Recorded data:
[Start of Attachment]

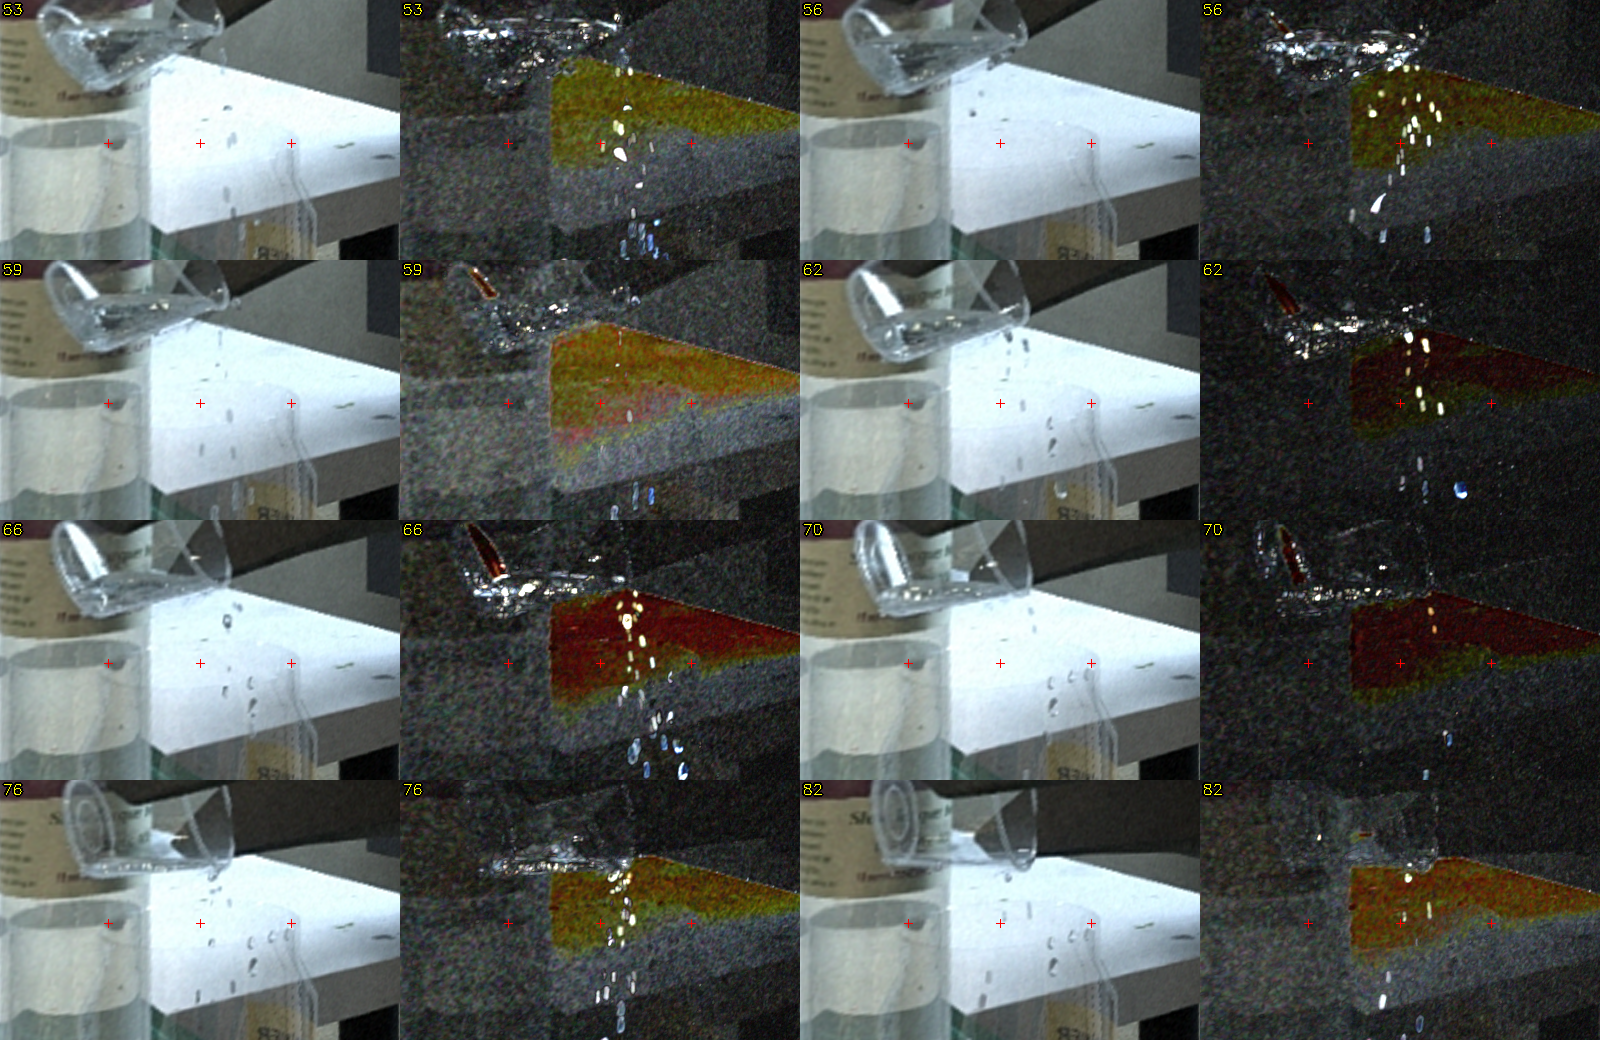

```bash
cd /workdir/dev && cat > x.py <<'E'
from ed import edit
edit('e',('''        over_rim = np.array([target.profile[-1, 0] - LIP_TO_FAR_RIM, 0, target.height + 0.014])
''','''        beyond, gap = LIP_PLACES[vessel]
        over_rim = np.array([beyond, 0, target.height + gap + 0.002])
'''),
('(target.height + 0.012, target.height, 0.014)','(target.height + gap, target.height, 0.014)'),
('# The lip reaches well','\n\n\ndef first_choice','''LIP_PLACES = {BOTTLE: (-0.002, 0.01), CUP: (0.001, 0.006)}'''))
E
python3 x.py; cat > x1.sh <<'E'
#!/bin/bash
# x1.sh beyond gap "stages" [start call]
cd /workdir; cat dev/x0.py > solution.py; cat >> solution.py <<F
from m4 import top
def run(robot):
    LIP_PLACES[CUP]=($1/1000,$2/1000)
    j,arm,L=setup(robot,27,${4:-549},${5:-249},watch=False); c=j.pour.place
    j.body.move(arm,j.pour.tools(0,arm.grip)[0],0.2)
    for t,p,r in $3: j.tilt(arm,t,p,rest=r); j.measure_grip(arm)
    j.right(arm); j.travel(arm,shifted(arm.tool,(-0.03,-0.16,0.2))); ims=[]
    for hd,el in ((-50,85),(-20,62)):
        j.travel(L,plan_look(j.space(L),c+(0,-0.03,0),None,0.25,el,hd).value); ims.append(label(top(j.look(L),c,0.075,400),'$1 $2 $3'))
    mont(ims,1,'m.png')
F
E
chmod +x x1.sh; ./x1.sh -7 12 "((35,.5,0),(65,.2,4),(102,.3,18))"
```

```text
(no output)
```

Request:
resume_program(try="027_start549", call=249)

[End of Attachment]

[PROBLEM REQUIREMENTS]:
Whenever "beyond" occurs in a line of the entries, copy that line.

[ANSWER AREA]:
''','''        beyond, gap = LIP_PLACES[vessel]
        over_rim = np.array([beyond, 0, target.height + gap + 0.002])
# x1.sh beyond gap "stages" [start call]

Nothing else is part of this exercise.